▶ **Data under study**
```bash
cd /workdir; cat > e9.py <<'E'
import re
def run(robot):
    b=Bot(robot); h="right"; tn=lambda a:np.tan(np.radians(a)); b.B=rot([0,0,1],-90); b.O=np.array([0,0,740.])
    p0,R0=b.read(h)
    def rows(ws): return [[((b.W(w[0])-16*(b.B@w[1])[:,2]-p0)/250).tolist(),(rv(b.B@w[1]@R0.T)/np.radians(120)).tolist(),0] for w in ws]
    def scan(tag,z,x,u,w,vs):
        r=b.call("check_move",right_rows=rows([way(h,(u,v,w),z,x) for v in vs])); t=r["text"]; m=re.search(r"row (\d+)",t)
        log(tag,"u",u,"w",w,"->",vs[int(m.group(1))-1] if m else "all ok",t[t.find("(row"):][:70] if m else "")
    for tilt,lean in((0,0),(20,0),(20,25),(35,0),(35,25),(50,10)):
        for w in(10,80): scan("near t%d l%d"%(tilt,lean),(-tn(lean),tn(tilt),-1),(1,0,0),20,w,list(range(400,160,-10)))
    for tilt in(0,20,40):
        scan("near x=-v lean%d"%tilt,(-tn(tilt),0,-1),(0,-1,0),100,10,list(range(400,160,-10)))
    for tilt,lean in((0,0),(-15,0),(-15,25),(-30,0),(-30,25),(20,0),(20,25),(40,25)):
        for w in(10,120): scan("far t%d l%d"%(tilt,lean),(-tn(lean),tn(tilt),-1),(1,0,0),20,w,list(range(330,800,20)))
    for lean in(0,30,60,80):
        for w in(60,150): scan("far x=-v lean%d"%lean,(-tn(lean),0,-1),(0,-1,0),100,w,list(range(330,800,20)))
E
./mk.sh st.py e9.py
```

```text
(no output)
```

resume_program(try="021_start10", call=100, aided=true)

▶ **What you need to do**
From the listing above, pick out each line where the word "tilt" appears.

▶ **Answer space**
    for tilt,lean in((0,0),(20,0),(20,25),(35,0),(35,25),(50,10)):
        for w in(10,80): scan("near t%d l%d"%(tilt,lean),(-tn(lean),tn(tilt),-1),(1,0,0),20,w,list(range(400,160,-10)))
    for tilt in(0,20,40):
        scan("near x=-v lean%d"%tilt,(-tn(tilt),0,-1),(0,-1,0),100,10,list(range(400,160,-10)))
    for tilt,lean in((0,0),(-15,0),(-15,25),(-30,0),(-30,25),(20,0),(20,25),(40,25)):
        for w in(10,120): scan("far t%d l%d"%(tilt,lean),(-tn(lean),tn(tilt),-1),(1,0,0),20,w,list(range(330,800,20)))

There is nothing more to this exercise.